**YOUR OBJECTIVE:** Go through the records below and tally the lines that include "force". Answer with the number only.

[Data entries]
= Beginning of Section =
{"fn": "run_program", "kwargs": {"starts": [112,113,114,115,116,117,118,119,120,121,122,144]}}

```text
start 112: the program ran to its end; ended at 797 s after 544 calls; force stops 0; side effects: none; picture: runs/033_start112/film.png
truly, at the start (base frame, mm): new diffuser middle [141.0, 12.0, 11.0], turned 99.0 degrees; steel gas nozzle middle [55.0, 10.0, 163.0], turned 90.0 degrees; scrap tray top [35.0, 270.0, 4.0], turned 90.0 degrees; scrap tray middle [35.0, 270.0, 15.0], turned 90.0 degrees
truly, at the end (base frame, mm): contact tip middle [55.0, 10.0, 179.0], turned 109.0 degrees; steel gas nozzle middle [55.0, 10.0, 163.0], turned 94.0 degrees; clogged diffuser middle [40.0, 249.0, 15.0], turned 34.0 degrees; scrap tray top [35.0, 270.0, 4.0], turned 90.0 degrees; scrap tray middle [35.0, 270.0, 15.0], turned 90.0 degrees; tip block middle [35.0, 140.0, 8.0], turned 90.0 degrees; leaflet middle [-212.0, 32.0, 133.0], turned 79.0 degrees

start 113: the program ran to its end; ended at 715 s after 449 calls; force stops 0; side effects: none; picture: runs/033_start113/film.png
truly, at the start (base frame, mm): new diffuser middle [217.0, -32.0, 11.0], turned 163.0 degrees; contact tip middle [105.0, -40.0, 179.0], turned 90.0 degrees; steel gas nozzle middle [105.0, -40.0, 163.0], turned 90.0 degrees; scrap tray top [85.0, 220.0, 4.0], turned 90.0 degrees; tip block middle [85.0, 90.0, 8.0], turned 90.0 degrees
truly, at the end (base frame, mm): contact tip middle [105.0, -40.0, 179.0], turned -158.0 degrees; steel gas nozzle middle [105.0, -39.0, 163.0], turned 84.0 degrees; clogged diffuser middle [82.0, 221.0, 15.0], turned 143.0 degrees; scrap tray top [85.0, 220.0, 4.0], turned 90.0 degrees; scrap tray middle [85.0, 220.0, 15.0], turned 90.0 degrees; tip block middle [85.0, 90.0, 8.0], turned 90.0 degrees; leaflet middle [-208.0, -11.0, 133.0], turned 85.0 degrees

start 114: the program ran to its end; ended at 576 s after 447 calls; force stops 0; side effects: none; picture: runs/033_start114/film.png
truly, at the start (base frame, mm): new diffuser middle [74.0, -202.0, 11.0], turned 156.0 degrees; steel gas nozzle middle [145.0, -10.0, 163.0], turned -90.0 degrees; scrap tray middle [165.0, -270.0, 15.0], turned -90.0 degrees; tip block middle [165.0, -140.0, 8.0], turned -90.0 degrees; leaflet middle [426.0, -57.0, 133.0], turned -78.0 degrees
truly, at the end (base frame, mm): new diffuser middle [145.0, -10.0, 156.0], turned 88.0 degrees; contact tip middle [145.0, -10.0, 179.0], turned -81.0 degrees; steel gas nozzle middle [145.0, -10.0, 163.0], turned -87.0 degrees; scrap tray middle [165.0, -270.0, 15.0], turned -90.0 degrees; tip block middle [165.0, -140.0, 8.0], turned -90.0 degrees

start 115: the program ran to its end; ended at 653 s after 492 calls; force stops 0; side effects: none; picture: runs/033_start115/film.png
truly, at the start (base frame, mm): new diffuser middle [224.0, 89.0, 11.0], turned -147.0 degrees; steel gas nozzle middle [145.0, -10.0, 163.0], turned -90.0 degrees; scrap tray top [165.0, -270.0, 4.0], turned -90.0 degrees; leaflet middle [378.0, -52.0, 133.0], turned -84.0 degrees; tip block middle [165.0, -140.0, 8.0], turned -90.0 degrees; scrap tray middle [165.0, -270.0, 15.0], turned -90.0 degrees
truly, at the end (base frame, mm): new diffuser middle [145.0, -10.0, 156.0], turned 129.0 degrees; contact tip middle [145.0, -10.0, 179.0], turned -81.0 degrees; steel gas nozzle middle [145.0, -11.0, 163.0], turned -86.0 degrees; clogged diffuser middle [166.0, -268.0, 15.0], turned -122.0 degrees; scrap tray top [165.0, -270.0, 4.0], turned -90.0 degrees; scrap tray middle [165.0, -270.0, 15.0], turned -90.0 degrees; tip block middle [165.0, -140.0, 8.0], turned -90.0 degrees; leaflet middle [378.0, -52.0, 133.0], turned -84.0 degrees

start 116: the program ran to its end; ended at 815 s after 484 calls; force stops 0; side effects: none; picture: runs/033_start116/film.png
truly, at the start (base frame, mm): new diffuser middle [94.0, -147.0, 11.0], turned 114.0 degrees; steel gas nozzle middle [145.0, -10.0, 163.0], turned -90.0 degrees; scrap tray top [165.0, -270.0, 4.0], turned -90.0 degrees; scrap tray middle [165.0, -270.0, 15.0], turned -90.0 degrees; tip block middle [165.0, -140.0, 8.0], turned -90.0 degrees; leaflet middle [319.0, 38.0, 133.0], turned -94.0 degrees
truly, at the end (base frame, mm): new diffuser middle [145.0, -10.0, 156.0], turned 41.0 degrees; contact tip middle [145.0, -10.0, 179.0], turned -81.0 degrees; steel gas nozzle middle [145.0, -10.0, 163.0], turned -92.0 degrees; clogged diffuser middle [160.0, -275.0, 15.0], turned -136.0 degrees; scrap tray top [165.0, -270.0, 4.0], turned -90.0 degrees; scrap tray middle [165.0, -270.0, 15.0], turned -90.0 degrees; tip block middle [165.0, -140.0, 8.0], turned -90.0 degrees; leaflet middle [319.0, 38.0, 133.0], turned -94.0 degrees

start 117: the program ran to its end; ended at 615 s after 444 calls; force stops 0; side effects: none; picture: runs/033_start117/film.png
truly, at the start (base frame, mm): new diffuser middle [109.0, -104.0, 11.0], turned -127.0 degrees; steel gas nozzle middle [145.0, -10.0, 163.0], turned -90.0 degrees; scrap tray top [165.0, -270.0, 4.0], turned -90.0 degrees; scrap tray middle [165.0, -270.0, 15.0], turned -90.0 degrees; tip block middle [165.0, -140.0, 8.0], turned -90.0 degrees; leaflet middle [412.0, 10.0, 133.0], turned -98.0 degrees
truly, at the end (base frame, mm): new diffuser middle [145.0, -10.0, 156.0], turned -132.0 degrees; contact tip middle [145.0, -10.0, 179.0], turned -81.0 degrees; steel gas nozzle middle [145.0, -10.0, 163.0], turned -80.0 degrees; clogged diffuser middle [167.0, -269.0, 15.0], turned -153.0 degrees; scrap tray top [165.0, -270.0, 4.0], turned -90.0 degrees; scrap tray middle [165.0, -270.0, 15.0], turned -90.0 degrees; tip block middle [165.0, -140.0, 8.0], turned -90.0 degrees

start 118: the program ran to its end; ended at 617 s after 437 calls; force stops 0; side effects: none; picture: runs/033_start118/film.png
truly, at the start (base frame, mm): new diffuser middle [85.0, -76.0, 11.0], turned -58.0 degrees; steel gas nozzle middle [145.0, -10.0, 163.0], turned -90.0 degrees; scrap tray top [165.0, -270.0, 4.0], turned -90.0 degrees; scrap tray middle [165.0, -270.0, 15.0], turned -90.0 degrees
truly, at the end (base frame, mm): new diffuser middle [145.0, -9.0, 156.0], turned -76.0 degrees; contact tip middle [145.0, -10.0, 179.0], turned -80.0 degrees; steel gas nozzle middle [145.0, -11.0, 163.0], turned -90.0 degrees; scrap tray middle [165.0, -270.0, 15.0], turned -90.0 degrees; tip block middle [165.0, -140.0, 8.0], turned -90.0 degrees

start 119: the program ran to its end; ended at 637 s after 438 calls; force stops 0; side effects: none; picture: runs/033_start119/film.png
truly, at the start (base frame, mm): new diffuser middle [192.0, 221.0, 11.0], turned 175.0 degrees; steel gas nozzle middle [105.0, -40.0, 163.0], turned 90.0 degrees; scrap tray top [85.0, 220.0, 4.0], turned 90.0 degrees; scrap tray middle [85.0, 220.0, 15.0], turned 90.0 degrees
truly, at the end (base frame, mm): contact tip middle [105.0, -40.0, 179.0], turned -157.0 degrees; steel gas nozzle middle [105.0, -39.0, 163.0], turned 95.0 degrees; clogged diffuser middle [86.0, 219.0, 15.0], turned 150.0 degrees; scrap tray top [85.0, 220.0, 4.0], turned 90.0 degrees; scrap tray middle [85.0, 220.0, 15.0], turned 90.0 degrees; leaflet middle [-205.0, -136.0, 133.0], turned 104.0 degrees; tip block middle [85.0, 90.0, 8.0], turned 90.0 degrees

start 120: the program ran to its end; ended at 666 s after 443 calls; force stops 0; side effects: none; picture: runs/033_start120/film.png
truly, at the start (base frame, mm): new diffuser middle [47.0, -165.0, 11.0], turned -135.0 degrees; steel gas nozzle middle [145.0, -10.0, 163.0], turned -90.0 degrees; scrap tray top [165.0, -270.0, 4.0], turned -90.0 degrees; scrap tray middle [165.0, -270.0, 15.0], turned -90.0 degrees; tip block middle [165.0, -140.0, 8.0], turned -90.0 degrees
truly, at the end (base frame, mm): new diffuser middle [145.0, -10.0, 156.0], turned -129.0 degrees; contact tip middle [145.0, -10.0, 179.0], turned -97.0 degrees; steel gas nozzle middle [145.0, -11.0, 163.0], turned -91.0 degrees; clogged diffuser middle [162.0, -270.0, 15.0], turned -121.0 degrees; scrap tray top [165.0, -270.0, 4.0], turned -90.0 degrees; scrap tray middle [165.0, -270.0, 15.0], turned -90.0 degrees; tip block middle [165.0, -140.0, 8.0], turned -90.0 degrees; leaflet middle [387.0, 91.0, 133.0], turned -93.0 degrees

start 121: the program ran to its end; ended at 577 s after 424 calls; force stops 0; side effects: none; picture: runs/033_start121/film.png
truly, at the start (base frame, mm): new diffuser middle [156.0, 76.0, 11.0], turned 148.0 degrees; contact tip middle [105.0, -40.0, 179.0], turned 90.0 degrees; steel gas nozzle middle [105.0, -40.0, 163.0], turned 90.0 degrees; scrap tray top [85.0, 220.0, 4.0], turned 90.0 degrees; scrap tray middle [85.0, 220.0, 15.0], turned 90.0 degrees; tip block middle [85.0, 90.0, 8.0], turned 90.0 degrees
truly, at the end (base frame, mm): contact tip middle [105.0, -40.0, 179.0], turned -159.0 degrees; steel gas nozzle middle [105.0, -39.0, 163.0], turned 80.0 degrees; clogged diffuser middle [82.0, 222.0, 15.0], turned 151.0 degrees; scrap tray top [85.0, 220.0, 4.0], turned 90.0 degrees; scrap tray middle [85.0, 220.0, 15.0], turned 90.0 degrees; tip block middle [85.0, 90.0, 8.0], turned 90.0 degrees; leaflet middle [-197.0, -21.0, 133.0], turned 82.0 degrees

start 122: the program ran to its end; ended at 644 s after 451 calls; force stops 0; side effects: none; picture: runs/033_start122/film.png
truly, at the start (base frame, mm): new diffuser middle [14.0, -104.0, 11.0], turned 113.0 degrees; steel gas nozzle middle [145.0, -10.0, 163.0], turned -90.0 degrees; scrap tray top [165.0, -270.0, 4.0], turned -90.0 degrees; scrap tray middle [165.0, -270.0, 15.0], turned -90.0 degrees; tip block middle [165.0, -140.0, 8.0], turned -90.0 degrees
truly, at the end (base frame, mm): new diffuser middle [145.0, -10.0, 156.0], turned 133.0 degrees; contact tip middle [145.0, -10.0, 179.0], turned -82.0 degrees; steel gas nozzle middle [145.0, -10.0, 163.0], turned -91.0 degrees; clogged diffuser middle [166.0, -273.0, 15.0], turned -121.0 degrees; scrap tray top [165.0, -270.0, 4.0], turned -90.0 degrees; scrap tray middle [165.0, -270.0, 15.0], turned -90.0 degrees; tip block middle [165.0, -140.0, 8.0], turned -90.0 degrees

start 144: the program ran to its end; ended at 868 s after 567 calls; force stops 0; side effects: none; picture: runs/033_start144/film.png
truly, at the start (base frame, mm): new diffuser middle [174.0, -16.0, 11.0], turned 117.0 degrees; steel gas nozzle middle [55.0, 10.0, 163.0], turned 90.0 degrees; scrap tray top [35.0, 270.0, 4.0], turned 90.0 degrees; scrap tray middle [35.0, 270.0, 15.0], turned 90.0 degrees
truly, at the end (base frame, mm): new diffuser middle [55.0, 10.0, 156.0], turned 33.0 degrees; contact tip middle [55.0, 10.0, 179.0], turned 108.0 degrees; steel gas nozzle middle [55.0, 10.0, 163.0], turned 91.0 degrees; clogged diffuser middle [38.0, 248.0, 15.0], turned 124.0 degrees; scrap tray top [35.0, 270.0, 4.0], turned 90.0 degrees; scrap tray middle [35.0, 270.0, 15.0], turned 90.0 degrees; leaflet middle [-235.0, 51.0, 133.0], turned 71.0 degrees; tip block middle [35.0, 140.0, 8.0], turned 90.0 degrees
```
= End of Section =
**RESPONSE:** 12